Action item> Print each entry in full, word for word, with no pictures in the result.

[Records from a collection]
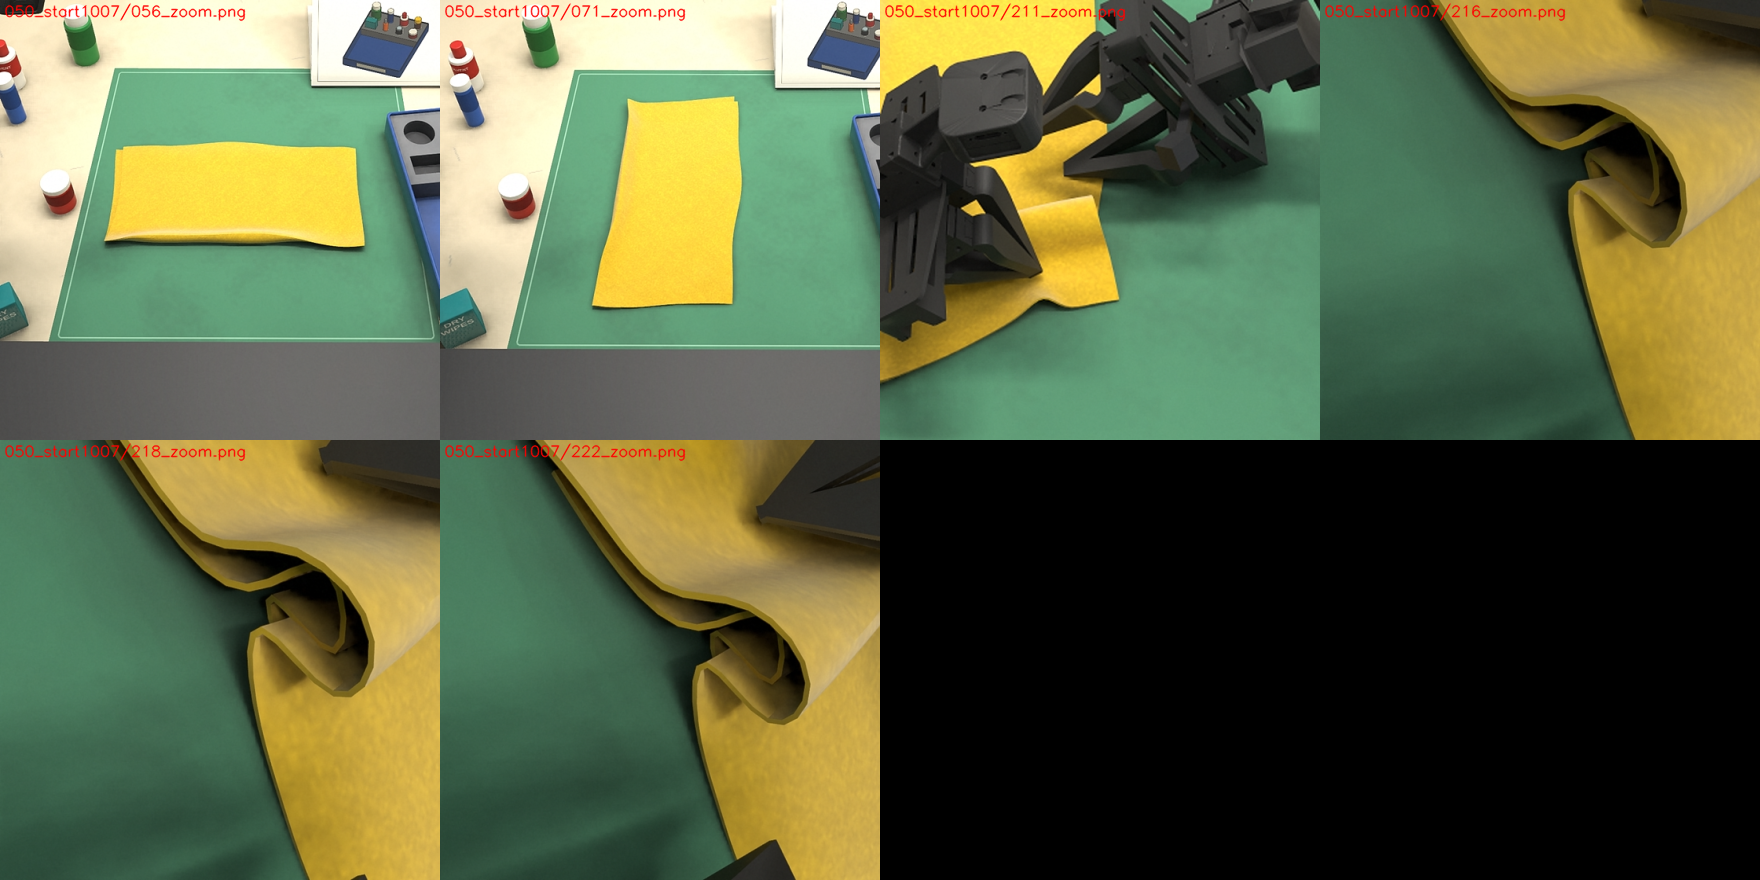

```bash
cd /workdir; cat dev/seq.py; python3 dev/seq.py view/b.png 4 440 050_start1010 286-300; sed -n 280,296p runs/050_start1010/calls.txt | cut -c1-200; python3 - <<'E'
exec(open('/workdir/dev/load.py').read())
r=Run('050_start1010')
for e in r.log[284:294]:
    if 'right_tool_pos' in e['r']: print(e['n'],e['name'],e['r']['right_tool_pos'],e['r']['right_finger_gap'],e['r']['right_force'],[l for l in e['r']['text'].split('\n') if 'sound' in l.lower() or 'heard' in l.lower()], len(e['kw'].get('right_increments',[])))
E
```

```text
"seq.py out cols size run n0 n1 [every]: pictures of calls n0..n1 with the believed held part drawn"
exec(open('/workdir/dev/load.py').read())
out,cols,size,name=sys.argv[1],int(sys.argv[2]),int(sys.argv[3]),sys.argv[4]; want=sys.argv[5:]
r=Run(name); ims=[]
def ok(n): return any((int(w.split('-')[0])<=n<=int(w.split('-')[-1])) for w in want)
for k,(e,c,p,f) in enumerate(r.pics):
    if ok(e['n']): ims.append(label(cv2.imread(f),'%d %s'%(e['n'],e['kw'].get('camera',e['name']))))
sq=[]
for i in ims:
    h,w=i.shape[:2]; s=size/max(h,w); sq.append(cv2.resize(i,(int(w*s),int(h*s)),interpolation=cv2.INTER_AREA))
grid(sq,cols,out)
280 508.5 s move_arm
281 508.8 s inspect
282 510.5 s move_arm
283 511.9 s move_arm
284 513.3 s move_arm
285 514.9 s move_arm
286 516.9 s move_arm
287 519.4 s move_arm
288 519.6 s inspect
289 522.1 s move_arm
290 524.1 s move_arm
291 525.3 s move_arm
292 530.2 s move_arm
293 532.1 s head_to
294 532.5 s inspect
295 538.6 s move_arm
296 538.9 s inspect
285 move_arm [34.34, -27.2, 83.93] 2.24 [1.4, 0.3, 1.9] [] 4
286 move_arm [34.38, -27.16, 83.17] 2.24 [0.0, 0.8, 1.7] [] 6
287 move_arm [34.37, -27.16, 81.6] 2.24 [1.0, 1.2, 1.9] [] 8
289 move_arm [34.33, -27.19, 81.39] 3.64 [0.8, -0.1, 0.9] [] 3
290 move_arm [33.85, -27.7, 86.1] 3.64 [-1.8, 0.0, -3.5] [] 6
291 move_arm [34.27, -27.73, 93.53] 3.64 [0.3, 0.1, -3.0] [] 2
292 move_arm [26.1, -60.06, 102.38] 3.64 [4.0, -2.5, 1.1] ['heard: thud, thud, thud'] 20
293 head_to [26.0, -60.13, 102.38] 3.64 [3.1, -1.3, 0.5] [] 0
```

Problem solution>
```bash
cd /workdir; cat dev/seq.py; python3 dev/seq.py view/b.png 4 440 050_start1010 286-300; sed -n 280,296p runs/050_start1010/calls.txt | cut -c1-200; python3 - <<'E'
exec(open('/workdir/dev/load.py').read())
r=Run('050_start1010')
for e in r.log[284:294]:
    if 'right_tool_pos' in e['r']: print(e['n'],e['name'],e['r']['right_tool_pos'],e['r']['right_finger_gap'],e['r']['right_force'],[l for l in e['r']['text'].split('\n') if 'sound' in l.lower() or 'heard' in l.lower()], len(e['kw'].get('right_increments',[])))
E
```

```text
"seq.py out cols size run n0 n1 [every]: pictures of calls n0..n1 with the believed held part drawn"
exec(open('/workdir/dev/load.py').read())
out,cols,size,name=sys.argv[1],int(sys.argv[2]),int(sys.argv[3]),sys.argv[4]; want=sys.argv[5:]
r=Run(name); ims=[]
def ok(n): return any((int(w.split('-')[0])<=n<=int(w.split('-')[-1])) for w in want)
for k,(e,c,p,f) in enumerate(r.pics):
    if ok(e['n']): ims.append(label(cv2.imread(f),'%d %s'%(e['n'],e['kw'].get('camera',e['name']))))
sq=[]
for i in ims:
    h,w=i.shape[:2]; s=size/max(h,w); sq.append(cv2.resize(i,(int(w*s),int(h*s)),interpolation=cv2.INTER_AREA))
grid(sq,cols,out)
280 508.5 s move_arm
281 508.8 s inspect
282 510.5 s move_arm
283 511.9 s move_arm
284 513.3 s move_arm
285 514.9 s move_arm
286 516.9 s move_arm
287 519.4 s move_arm
288 519.6 s inspect
289 522.1 s move_arm
290 524.1 s move_arm
291 525.3 s move_arm
292 530.2 s move_arm
293 532.1 s head_to
294 532.5 s inspect
295 538.6 s move_arm
296 538.9 s inspect
285 move_arm [34.34, -27.2, 83.93] 2.24 [1.4, 0.3, 1.9] [] 4
286 move_arm [34.38, -27.16, 83.17] 2.24 [0.0, 0.8, 1.7] [] 6
287 move_arm [34.37, -27.16, 81.6] 2.24 [1.0, 1.2, 1.9] [] 8
289 move_arm [34.33, -27.19, 81.39] 3.64 [0.8, -0.1, 0.9] [] 3
290 move_arm [33.85, -27.7, 86.1] 3.64 [-1.8, 0.0, -3.5] [] 6
291 move_arm [34.27, -27.73, 93.53] 3.64 [0.3, 0.1, -3.0] [] 2
292 move_arm [26.1, -60.06, 102.38] 3.64 [4.0, -2.5, 1.1] ['heard: thud, thud, thud'] 20
293 head_to [26.0, -60.13, 102.38] 3.64 [3.1, -1.3, 0.5] [] 0
```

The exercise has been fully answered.